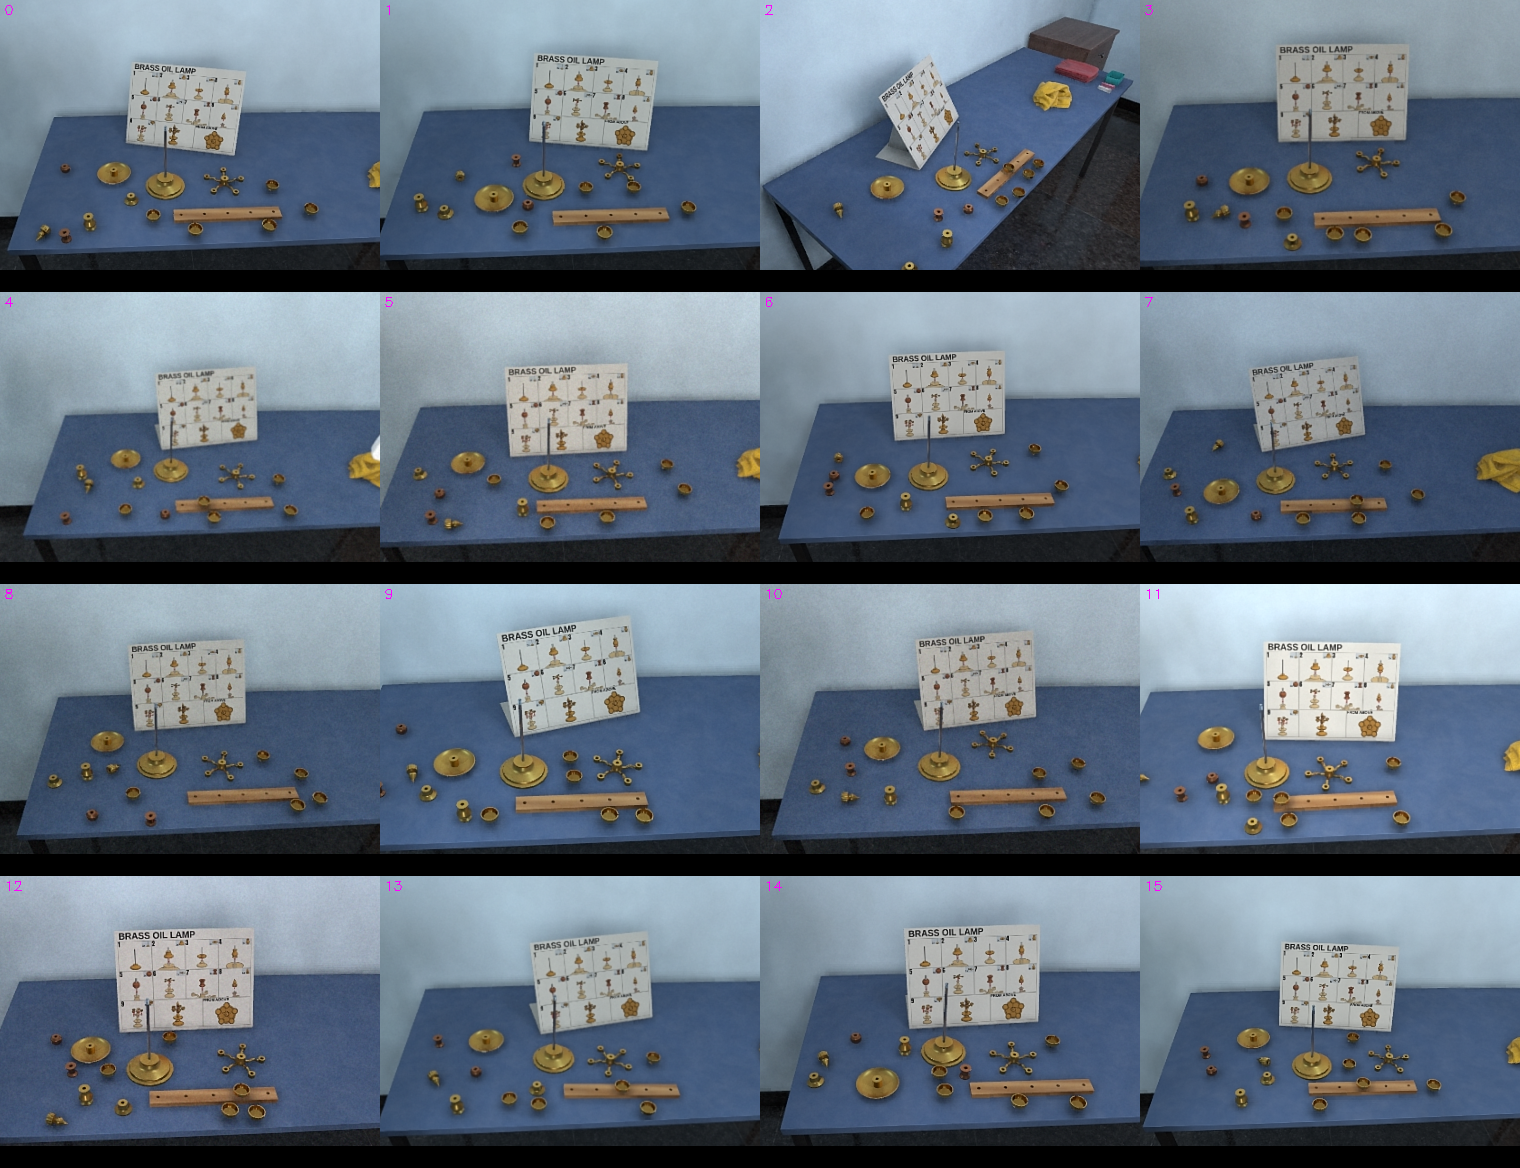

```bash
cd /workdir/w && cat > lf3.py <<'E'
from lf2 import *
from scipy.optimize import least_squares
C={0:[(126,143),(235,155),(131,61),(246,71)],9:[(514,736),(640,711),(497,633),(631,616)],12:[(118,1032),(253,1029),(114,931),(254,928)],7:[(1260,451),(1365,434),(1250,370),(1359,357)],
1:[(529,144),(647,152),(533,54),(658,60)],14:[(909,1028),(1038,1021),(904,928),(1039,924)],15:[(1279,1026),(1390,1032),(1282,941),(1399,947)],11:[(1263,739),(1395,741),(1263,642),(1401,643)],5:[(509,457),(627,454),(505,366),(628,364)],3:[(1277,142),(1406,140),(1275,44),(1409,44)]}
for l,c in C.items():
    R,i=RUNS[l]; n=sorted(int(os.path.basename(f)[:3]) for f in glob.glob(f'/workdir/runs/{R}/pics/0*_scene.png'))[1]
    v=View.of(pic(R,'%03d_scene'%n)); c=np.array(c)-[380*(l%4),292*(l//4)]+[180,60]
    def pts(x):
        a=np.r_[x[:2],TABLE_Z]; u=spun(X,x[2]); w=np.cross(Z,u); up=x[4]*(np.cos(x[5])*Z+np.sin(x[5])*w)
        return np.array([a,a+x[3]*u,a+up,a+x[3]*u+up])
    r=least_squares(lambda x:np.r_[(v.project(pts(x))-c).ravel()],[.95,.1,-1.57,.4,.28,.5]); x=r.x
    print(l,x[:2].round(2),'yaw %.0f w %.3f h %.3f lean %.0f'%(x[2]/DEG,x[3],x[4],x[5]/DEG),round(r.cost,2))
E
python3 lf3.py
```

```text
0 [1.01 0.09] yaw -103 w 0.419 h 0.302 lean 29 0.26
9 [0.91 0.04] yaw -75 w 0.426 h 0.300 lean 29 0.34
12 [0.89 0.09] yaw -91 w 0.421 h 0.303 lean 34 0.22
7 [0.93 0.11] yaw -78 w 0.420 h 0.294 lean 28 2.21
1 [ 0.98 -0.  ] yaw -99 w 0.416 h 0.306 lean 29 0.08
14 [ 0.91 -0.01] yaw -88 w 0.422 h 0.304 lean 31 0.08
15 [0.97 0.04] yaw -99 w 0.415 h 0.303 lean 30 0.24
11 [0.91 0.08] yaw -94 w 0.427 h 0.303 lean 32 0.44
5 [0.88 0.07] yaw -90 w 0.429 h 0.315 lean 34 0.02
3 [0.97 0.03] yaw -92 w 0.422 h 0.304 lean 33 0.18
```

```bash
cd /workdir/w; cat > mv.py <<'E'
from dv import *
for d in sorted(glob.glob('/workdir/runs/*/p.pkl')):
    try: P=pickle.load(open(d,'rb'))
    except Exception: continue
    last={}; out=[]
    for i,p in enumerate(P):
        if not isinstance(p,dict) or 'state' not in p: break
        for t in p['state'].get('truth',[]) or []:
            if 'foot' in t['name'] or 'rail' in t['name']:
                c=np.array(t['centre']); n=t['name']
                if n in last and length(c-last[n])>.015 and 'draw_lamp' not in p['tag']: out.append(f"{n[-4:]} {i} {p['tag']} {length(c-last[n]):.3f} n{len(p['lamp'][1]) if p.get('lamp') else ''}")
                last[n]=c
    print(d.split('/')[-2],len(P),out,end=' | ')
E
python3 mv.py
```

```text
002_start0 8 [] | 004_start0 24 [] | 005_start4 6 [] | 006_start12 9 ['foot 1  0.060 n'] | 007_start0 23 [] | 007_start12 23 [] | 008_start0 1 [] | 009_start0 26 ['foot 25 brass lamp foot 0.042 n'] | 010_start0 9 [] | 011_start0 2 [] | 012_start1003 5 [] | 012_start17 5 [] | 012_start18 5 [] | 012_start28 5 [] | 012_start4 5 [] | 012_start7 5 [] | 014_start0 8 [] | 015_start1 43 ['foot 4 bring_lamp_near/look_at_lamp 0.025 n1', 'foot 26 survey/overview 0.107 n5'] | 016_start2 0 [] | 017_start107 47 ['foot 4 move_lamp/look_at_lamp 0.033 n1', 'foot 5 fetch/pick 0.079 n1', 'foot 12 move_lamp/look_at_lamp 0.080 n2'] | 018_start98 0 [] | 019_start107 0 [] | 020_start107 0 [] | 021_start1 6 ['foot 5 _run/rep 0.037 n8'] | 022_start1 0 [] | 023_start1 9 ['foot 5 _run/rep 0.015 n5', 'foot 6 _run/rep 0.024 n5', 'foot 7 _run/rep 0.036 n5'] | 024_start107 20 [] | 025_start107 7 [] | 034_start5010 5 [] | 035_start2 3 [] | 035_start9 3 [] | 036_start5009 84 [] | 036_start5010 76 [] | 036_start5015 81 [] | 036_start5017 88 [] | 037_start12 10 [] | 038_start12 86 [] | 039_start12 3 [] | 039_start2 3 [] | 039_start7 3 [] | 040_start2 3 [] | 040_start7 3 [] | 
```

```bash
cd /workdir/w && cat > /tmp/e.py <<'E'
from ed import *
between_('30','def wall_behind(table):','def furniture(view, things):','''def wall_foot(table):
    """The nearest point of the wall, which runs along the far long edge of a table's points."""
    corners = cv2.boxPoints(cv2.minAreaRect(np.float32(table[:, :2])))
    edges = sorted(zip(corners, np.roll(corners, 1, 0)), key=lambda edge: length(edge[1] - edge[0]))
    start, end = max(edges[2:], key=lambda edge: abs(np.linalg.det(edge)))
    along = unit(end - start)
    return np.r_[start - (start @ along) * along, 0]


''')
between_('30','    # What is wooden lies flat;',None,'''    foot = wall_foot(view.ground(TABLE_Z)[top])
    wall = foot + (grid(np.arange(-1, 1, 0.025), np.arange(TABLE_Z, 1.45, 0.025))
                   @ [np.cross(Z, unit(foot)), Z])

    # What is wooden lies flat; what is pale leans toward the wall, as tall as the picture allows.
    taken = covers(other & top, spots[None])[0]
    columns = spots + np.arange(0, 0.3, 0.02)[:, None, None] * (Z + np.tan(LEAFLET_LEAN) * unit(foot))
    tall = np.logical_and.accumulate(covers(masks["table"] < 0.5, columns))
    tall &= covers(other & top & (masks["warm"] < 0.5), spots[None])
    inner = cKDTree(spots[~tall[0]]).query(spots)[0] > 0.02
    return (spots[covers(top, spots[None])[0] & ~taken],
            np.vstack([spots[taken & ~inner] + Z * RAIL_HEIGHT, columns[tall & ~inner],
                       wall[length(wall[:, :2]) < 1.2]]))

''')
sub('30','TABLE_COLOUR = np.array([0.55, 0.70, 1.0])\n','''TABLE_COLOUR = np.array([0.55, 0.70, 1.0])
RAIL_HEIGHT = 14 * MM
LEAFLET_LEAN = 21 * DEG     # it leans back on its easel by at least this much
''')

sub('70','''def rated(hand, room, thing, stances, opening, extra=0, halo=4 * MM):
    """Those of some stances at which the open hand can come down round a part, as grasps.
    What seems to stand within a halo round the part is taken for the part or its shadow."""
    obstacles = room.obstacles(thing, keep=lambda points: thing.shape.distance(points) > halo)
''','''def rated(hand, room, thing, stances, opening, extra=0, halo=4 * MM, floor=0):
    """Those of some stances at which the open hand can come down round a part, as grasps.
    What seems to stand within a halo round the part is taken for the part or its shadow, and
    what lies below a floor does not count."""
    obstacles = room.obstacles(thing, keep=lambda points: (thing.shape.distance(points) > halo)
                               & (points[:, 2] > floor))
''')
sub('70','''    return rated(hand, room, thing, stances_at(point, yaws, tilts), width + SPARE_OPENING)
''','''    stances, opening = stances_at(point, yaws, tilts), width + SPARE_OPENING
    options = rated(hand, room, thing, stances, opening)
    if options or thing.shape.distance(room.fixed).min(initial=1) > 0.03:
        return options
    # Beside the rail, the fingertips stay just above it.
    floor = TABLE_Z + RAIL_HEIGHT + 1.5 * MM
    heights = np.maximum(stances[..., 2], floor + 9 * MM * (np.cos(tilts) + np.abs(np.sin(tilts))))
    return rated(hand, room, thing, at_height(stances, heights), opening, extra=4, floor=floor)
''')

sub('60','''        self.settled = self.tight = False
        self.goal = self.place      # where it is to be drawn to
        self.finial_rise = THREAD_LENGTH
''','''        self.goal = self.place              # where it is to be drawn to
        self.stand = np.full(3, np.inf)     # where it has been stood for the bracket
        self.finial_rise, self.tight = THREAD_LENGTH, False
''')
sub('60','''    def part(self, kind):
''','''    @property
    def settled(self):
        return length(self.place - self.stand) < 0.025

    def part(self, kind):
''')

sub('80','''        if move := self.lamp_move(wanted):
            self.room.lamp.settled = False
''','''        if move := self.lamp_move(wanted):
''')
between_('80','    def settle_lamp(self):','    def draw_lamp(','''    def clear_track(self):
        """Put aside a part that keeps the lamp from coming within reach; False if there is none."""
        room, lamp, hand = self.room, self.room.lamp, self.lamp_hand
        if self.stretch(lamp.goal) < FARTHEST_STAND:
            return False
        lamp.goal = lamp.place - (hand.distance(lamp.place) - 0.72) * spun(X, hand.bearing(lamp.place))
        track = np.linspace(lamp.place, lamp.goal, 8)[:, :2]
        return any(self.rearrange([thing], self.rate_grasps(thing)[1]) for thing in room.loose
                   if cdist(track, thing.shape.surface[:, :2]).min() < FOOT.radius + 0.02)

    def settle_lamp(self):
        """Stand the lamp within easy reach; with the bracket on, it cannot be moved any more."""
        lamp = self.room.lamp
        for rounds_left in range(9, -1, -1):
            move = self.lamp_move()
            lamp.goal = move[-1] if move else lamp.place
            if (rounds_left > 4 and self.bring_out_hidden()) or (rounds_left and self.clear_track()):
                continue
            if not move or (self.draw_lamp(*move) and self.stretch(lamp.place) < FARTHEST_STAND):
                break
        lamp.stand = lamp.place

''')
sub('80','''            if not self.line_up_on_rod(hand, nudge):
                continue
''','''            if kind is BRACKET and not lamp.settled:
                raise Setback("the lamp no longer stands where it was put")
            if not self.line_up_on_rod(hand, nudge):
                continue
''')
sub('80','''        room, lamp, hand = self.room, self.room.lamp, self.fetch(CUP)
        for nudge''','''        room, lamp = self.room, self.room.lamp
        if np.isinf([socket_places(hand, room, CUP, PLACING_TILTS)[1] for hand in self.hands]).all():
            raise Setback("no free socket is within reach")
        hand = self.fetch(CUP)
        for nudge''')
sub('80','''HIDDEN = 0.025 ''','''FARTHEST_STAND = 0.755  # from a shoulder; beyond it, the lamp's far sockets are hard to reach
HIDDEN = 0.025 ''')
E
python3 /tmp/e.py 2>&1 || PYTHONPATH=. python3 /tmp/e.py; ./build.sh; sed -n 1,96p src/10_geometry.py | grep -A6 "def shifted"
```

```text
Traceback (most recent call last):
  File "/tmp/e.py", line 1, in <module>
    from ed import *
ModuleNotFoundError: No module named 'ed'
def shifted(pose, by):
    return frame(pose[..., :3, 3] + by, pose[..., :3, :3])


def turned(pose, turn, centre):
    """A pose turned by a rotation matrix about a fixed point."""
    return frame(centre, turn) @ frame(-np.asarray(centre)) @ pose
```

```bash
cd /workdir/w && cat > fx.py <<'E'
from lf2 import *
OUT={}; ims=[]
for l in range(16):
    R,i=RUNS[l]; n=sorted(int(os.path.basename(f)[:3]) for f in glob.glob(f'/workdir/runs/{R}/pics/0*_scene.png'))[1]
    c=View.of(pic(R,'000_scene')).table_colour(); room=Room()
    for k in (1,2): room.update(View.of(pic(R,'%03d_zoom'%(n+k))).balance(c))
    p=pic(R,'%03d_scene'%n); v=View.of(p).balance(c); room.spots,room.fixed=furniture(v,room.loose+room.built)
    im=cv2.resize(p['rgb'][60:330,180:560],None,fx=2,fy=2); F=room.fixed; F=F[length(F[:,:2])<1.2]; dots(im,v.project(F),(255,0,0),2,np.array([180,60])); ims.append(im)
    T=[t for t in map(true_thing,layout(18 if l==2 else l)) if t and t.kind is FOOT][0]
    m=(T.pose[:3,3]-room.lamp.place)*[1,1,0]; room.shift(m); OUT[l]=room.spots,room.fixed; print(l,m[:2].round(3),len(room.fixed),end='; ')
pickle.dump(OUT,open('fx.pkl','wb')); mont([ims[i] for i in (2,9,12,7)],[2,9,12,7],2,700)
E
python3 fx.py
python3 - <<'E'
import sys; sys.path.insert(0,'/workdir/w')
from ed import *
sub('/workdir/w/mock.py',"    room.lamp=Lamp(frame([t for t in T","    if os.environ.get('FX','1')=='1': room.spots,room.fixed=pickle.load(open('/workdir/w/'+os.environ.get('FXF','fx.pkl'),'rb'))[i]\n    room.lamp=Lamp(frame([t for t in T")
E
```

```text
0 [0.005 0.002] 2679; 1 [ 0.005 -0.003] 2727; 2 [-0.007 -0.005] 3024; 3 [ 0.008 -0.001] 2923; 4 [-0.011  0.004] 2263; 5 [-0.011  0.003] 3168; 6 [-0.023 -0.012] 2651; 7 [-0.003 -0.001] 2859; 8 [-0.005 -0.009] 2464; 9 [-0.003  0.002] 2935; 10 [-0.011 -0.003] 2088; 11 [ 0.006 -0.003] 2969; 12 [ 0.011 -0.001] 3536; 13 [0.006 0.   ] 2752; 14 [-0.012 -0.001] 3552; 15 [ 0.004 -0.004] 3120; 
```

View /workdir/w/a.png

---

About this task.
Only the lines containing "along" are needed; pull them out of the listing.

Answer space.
    """The nearest point of the wall, which runs along the far long edge of a table's points."""
    along = unit(end - start)
    return np.r_[start - (start @ along) * along, 0]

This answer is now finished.